Вовка заорал: «Белый!»

И опять услышал жалобное поскуливание.

«Тоже мне, путешественник!» Вовка не знал, себя ругает или Белого.

Наверное, себя. Ведь ему надо искать черную палатку, а он ищет Белого. Ему следует думать о зимовщиках, возвращать стране украденную фрицами погоду, а он думает о Белом. Мучался, ругал себя, а все равно шел на зов Белого. Шел, чувствуя себя ничтожно малым и слабым перед безмерностью пустынного острова, обвитого шлейфами начинающейся пурги, перед безмерностью ужасных мировых событий, которые почему-то никак не могли разрешиться без его участия.

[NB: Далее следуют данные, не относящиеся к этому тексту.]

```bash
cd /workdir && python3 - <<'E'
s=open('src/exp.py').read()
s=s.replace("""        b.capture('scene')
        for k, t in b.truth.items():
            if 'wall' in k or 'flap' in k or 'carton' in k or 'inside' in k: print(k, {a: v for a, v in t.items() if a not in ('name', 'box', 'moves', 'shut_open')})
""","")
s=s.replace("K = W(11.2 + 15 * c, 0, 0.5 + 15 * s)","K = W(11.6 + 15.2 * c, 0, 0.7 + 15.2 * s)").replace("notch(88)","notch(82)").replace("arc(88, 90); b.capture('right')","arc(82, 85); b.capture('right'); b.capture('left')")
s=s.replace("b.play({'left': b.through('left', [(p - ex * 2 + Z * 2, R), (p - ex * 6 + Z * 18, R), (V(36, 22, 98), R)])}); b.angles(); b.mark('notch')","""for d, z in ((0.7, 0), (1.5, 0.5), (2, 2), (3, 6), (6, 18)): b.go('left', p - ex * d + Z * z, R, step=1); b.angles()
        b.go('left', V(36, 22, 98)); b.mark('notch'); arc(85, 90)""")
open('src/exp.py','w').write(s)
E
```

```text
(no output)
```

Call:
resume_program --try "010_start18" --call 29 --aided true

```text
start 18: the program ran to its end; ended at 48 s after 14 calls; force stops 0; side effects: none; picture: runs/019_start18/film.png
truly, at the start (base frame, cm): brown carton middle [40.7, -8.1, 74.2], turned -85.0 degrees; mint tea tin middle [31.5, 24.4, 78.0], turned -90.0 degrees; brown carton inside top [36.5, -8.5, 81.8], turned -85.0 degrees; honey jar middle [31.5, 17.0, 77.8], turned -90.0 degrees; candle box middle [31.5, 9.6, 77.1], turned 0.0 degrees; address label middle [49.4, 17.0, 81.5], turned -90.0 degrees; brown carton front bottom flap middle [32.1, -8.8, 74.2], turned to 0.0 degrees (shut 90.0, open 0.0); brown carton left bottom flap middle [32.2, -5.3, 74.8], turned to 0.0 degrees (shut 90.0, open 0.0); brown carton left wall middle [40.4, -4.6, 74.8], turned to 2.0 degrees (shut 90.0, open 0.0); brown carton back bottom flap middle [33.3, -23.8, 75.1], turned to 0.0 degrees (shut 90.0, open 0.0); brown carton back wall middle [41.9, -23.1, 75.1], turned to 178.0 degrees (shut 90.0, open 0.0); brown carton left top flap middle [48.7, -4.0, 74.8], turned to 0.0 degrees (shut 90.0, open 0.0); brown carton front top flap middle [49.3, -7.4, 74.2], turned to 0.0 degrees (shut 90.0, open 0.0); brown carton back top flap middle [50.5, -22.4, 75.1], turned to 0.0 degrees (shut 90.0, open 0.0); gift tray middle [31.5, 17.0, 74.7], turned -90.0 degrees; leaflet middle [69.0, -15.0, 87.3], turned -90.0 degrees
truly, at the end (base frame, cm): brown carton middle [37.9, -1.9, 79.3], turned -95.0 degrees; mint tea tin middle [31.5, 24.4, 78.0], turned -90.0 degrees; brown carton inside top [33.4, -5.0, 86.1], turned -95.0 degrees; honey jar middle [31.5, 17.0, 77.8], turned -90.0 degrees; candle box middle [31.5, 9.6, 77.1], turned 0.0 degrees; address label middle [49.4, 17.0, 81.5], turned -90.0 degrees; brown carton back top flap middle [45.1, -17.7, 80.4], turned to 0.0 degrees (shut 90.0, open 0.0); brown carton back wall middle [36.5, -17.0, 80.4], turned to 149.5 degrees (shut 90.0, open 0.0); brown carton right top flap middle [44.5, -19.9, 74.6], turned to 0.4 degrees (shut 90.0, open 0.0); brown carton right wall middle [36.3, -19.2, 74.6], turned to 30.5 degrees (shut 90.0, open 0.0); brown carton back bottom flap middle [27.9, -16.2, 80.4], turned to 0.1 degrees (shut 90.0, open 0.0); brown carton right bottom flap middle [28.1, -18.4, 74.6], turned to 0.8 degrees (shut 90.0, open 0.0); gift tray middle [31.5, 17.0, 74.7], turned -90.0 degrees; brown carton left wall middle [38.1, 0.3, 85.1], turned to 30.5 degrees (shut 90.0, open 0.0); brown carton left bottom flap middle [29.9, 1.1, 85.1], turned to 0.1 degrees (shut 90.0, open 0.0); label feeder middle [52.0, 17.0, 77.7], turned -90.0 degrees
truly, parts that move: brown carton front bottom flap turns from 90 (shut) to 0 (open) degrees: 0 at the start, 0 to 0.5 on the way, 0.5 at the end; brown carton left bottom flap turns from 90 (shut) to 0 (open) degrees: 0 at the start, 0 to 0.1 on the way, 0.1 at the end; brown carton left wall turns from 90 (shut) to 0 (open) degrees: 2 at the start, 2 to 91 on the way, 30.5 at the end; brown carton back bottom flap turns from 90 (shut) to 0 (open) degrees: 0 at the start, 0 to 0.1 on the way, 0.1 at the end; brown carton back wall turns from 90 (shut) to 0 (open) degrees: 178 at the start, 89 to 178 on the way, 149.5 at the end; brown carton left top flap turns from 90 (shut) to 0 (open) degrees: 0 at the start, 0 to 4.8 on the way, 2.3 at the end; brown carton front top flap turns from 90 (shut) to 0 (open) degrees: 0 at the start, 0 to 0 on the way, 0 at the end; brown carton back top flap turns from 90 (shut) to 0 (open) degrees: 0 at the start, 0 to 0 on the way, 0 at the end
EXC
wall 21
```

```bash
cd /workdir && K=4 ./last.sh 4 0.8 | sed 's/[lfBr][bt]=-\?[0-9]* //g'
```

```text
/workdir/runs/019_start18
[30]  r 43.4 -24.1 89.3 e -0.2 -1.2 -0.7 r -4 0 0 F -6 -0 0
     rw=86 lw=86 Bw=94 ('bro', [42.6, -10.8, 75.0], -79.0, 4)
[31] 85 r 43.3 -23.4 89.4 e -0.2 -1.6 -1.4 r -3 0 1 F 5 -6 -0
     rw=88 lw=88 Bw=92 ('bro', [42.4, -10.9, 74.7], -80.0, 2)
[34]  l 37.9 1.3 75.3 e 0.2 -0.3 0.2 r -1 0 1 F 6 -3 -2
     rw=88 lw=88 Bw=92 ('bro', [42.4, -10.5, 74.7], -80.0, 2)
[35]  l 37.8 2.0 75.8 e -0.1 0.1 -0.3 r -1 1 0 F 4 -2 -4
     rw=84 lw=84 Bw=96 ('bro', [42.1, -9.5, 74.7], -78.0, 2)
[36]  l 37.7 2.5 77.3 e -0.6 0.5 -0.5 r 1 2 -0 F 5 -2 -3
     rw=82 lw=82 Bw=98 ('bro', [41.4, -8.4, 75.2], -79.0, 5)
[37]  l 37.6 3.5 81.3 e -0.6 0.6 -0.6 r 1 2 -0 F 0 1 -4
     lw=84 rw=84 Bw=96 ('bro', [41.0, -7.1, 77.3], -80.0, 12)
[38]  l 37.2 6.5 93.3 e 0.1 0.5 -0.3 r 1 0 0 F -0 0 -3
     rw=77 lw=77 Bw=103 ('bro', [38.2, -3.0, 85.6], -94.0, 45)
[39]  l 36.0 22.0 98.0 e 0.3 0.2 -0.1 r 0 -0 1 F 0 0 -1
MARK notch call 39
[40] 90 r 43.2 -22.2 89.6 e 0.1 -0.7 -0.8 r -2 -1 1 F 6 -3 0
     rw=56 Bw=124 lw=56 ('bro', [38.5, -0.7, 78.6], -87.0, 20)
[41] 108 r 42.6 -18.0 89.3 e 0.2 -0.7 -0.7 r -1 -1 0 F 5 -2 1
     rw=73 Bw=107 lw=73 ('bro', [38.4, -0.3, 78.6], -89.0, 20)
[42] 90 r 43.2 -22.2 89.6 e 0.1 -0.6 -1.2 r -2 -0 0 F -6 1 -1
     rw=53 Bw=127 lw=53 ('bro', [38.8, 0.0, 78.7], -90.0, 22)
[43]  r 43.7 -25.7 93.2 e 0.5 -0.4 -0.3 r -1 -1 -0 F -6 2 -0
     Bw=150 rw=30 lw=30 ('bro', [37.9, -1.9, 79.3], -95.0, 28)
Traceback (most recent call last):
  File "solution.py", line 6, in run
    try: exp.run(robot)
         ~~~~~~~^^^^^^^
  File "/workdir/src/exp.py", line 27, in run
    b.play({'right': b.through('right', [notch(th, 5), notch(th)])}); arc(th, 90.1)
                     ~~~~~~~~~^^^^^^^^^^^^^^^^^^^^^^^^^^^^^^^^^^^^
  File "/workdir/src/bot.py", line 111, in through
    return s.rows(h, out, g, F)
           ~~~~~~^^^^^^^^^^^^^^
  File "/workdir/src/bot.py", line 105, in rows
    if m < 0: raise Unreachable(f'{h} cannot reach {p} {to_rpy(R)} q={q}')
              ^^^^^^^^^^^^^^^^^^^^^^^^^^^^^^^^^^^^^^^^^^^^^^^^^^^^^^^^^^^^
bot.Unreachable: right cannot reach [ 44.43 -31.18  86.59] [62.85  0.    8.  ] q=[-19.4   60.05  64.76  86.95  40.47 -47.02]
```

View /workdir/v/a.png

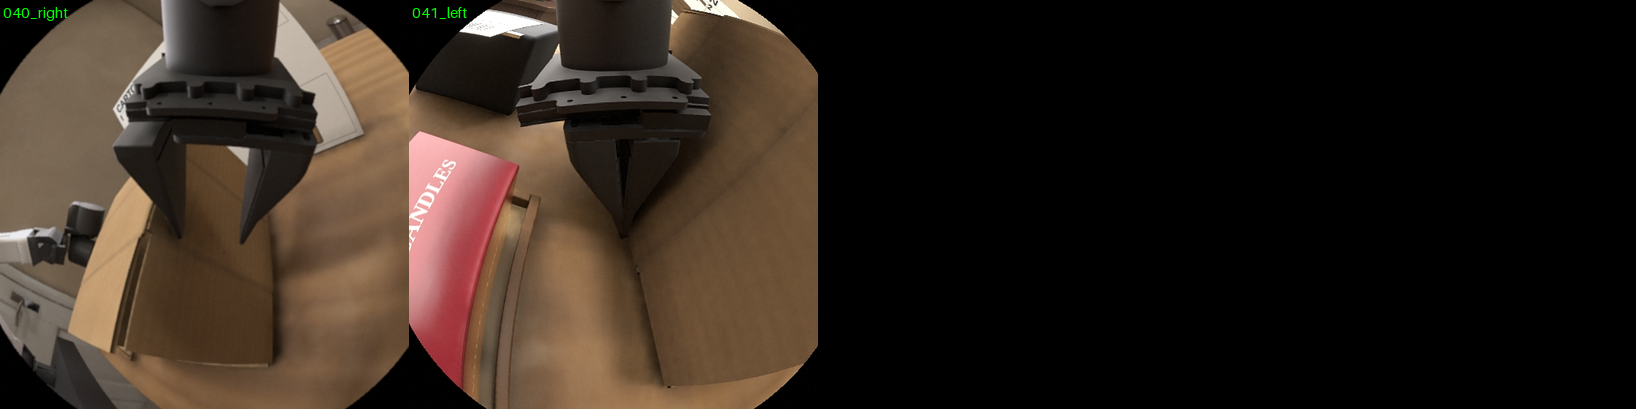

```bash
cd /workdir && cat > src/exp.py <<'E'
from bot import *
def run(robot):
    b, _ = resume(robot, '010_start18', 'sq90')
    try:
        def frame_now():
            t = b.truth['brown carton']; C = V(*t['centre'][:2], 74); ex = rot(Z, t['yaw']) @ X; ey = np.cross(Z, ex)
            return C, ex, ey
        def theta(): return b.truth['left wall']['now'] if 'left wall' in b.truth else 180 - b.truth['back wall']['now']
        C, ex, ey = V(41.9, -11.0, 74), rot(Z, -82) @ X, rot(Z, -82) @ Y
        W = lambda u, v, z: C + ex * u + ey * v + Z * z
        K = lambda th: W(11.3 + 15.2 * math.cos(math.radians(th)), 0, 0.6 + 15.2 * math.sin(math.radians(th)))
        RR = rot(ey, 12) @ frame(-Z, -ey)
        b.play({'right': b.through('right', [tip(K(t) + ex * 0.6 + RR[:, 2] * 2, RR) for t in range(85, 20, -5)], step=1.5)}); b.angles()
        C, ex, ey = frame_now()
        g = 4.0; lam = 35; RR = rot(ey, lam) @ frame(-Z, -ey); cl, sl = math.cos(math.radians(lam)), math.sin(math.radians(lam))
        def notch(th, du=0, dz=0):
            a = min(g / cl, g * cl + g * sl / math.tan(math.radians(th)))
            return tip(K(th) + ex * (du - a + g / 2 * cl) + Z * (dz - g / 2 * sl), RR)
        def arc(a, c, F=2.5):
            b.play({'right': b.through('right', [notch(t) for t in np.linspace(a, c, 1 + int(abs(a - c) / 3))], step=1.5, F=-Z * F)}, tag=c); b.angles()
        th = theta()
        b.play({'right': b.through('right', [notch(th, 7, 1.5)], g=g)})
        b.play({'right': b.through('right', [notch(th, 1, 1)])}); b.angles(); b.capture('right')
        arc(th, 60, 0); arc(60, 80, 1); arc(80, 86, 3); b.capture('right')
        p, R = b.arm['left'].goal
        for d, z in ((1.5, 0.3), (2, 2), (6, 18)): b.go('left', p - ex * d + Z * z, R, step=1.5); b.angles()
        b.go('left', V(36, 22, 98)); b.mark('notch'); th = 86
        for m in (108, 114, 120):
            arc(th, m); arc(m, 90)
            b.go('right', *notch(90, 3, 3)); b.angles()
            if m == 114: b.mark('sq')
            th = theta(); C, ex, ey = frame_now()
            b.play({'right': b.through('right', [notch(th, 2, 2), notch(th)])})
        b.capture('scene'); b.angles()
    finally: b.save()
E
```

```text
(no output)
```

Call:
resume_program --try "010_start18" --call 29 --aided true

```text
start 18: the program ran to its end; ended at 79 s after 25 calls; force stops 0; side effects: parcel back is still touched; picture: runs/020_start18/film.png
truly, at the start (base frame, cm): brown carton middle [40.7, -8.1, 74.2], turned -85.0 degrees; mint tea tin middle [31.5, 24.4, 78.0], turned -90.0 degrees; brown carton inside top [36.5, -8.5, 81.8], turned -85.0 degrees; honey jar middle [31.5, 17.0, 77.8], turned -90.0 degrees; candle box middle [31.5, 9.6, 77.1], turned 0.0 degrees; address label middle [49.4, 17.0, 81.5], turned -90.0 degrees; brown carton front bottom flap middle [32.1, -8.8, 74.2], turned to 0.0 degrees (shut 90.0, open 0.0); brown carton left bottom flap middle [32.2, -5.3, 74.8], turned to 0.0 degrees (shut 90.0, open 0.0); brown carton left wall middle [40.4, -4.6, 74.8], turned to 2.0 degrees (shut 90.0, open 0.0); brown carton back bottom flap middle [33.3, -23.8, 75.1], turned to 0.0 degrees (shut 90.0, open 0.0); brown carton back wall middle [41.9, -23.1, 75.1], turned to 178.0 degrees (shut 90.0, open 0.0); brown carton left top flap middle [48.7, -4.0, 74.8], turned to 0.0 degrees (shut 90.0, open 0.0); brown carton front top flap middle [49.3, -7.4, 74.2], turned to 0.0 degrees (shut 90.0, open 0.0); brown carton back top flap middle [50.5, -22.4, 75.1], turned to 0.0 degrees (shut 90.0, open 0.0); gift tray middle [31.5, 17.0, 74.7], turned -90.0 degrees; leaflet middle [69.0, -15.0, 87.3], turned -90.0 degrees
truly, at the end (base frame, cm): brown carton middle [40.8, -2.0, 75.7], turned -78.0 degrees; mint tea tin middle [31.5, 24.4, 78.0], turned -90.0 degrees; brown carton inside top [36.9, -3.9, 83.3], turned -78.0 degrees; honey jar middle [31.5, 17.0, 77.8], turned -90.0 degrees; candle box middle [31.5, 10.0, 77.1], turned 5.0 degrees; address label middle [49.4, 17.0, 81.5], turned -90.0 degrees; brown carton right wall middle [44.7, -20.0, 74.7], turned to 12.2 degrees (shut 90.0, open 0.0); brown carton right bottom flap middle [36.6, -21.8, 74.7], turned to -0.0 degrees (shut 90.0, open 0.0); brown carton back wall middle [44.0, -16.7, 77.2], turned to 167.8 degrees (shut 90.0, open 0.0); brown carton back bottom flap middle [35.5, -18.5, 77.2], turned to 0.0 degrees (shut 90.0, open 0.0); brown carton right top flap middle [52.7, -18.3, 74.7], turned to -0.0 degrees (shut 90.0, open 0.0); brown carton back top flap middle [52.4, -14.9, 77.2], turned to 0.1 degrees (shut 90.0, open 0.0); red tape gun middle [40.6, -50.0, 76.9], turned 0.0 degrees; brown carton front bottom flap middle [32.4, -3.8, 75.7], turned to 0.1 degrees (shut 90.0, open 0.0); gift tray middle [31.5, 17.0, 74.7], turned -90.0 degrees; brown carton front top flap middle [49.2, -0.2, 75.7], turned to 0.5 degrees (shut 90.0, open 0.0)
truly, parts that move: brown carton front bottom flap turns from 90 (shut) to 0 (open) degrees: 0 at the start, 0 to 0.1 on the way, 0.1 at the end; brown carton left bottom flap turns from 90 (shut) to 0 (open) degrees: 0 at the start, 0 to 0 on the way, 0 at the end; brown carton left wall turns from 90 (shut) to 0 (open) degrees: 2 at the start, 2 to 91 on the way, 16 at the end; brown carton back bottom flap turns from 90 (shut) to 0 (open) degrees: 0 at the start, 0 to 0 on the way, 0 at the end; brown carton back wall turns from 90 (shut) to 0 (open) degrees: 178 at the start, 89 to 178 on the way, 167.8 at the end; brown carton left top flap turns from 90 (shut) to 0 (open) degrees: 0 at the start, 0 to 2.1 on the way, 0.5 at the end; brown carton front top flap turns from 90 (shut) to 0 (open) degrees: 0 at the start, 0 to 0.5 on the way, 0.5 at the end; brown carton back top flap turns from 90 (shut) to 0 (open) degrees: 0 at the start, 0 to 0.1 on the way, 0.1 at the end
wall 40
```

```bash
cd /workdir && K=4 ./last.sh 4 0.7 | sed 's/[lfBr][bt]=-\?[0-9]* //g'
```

Зато, понял вдруг, теперь я всем нужен. Вот раньше, например, нужен был маме, отцу, бабушке, понятно. Ну, корешу своему Кольке Милевскому, хотя, если честно, Колька вполне мог прожить без него. Но сейчас, на острове Крайночном, в истекающей тревожным маревом полярной ночи, он, Вовка, сразу был нужен всем: Кольке, маме, отцу, радисту Елинскасу, бабушке, капитану Свиблову, дяде Илье, Леонтию Ивановичу. Всей стране нужен!

2

Ему повезло.

Он нашел полынью, в которую сорвался Белый.

А потом ему опять повезло: Белый вывел его к палатке.

Глава седьмая.

ВОЙНА ЗА ПОГОДУ

1

Вовка не знал, сколько времени провел в пути.

Но чувствовал, что вышел к палатке раньше, чем надеялся Лыков.

Быстро натянул антенну. Подключил питание. Со страхом глянул на ключ. Поймут его неуверенную морзянку? Нацепил на голову эбонитовые наушники. Вспомнил: у Кольки Милевского были такие же, только покрытые пористой резиновой оболочкой, удобные. Подумав, надел поверх наушников шапку. Радиолампы медленно нагревались, и вдруг разом, вырвавшись как бы из ничего, взвыли дальние эфирные голоса. Дикий свист. Неистовый вой. Шарканье, шорох, шипение, прерывистый писк морзянки.

«Будь Колька рядом…»

Но Кольки рядом не было.

Даже Белого не было, он лежал у входа в палатку.

Вовка положил руку на брошенный поверх ящика журнал радиосвязи, но работать в такой позе было неудобно, и он убрал журнал, пальцы удобно легли на ключ.

Точка тире тире…

Точка точка точка…

Точка…

Тире тире…

«Всем… Всем… Всем… – повторял он вслух. – Я – Крайночной… Я – Крайночной… Прием…» В ответ в наушниках дико и хрипло свистело. Прорывалась резкая не русская речь, неслись обрывки торжественной похоронной музыки, сипела порванная паровая труба, булькал рвущийся из чайника кипяток. «Всем… Всем… Всем… – повторял Вовка. – Я – Крайночной… Прием…»

Сквозь рёв и треск атмосферных разрядов вдруг прорвались одна за другой сразу три или четыре радиостанции. Забивая друг друга, стремительно стрекоча, они будто специально явились помучить Вовку; он ничего не мог понять в их стремительном сорочьем стрекоте.

Точка точка точка тире тире…

Точка точка точка точка тире…

Точка точка точка точка точка…

Тире тире тире тире…

Это же цифры, он попал на кодированную передачу.

К счастью, тут же запиликала, запищала в эфире самая обыкновенная морзянка. Никого не боясь, спокойно, как дома (а он и был дома), большой морской транспорт «Прончищев» открытым текстом запрашивал у Диксона метеосводку. Диксон так же спокойно и деловито отвечал: «… единичный мелко битый лед в количестве двух баллов… тире точка тире… видимость восемь миль… точка тире… ветер зюйд-вест двадцать метров в секунду…»

«Всем… Всем… Всем… – уже более уверенно выстучал Вовка. – Я – Крайночной…» И переключившись на прием, внимательно вслушался в нервный писк неизвестных станций. Никому, впрочем, не было никакого дела до полярного острова, взывавшего о помощи.